18

2.1K 166 21
                                    

Deg! Deg! Deg! Deg!

Kira-kira begitu irama jantung Naruto saat sang tuan muda memegang kakinyaㅡbukan cuma jantung saja yang bereaksi, melainkan seluruh tubuh. Badan si pirang meremang; merinding. Ada desiran aneh saat kulit si raven menyentuh kulitnya yang membuat operasi jantung di dada makin tak karuan; seperti tersengat.

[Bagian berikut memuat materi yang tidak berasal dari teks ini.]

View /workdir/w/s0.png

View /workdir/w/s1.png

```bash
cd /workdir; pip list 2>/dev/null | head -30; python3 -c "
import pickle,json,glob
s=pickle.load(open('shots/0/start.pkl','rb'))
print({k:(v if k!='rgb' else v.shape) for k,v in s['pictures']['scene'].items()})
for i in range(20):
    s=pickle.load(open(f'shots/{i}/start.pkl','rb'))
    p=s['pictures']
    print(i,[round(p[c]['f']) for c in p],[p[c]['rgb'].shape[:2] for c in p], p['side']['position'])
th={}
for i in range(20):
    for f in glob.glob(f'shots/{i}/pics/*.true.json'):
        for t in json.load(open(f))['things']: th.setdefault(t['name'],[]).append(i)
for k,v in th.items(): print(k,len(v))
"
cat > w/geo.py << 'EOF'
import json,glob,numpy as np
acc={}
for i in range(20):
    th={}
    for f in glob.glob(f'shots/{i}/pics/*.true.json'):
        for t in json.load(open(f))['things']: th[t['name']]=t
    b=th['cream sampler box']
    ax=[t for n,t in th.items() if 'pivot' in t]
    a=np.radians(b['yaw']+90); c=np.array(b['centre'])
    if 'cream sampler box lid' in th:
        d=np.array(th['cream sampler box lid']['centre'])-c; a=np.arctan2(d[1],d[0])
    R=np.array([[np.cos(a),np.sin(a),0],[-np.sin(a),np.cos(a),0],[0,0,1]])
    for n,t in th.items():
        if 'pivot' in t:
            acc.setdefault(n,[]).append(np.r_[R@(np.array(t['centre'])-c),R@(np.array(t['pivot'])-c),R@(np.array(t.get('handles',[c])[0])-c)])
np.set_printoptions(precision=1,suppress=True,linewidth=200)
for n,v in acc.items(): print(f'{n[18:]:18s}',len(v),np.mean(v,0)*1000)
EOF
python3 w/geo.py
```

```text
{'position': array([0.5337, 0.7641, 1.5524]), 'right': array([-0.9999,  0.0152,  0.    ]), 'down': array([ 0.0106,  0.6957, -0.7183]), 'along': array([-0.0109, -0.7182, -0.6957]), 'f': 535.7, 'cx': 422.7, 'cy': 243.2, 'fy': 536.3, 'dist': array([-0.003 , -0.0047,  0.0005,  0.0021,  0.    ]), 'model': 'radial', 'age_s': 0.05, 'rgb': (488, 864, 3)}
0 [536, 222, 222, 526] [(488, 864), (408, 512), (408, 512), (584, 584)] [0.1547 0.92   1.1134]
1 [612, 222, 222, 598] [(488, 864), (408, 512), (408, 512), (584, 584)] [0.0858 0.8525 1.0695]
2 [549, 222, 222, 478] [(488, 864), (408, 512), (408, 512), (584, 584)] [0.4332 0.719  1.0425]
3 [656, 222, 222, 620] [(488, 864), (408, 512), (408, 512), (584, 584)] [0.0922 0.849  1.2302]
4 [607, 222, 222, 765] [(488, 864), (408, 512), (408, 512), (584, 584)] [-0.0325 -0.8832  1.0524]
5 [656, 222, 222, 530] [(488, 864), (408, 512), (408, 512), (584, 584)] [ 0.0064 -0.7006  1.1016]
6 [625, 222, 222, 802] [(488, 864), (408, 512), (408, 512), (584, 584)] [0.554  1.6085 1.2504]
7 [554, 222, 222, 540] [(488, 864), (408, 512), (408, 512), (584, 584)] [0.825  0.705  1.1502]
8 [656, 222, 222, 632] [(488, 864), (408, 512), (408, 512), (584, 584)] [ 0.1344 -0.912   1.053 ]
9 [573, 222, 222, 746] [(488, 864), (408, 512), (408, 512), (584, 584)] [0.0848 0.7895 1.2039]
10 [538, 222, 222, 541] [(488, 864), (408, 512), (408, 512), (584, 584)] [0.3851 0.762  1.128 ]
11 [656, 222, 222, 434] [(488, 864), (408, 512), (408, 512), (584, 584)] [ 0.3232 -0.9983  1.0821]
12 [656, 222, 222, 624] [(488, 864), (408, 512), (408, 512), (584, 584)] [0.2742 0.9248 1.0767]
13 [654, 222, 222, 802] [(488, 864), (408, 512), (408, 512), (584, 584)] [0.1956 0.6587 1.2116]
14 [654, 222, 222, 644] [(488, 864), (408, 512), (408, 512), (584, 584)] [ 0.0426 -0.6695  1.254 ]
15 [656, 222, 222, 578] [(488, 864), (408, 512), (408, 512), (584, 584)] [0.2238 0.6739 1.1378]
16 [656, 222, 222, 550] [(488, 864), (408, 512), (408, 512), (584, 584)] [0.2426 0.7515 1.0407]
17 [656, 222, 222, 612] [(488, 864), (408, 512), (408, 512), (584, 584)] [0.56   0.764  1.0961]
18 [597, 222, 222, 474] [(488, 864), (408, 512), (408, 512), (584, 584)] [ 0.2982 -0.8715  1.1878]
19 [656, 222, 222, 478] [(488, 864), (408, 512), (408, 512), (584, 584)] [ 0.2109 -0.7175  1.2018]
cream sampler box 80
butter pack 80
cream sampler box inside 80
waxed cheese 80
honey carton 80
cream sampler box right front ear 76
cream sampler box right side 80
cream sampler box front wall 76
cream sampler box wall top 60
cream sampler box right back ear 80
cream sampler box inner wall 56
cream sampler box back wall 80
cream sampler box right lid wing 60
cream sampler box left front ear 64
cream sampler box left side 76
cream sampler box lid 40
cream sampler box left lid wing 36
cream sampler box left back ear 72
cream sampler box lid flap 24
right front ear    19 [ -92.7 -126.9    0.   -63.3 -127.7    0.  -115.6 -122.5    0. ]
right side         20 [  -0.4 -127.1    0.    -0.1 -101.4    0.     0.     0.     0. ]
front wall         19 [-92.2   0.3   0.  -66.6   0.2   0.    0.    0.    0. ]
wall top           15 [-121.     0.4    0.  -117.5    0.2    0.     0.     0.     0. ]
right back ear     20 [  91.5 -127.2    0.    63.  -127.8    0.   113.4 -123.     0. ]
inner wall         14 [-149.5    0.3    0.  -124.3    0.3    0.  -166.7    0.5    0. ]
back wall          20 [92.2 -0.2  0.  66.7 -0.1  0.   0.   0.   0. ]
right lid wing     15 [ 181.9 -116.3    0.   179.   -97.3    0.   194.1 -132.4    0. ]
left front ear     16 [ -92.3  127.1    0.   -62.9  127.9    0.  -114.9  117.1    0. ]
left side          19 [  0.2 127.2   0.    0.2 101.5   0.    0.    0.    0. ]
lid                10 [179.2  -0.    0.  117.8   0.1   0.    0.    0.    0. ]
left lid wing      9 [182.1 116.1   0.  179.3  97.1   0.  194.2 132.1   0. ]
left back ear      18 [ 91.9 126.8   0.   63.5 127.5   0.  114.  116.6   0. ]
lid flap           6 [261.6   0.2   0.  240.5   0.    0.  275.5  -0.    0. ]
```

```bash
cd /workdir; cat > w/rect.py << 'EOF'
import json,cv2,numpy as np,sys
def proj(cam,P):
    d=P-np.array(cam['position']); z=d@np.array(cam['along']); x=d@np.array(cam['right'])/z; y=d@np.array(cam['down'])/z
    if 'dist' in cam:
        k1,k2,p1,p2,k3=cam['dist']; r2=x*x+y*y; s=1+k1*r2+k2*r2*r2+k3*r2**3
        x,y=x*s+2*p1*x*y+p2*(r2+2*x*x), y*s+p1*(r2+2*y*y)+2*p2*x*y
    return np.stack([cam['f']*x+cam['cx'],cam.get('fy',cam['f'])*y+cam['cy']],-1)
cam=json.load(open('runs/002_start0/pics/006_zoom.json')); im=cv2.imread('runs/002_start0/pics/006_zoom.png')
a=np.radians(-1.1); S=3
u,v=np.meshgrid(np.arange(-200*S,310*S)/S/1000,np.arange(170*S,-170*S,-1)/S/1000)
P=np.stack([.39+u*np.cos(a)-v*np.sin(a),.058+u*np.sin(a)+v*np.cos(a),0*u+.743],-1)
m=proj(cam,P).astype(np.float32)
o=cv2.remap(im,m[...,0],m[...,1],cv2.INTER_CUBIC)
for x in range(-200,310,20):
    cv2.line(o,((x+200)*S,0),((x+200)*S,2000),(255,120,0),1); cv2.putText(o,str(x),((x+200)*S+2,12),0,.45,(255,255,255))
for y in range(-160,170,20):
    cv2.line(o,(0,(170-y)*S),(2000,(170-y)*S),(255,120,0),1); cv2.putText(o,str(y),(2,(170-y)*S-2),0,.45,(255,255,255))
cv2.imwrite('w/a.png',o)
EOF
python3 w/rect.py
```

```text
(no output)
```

Dulu, dia takut berdekatan dengan Sasukeㅡkarena teringat malam dimana Menma diadonㅡyang membuat si pirang takut bukan cuma kejadian naas tersebut, tetapi dia yang tidak sadar, pikirannya yang kusut dan gelap, aroma aneh yang masih diingat sampai sekarang; seperti menjadi momok terbesar baginya. Naruto takut dia mengalaminya lagi. Dia takut tak bisa mengendalikan diri. Takut bila saat sadar dia menemukan dirinya di keadaan yang mengerikan. Naruto tidak mau.

Namun ..., perasaan takut yang menggerogoti pelan-pelan terkikis. Ditambah sikap si tuan muda yang terlihat biasaㅡminus cueknya. Interaksi mereka tidak berlebihan, tidak ada perlakuan buruk atau kekejaman yang pernah dia bayangkan. Pun si pirang tidak merasakan hawa tak menyenangkan dari si tuan muda yang membuat dia rileks. Hanya saja ... desiran aneh tadi yang serasa menyengat badan ... perasaan apa itu?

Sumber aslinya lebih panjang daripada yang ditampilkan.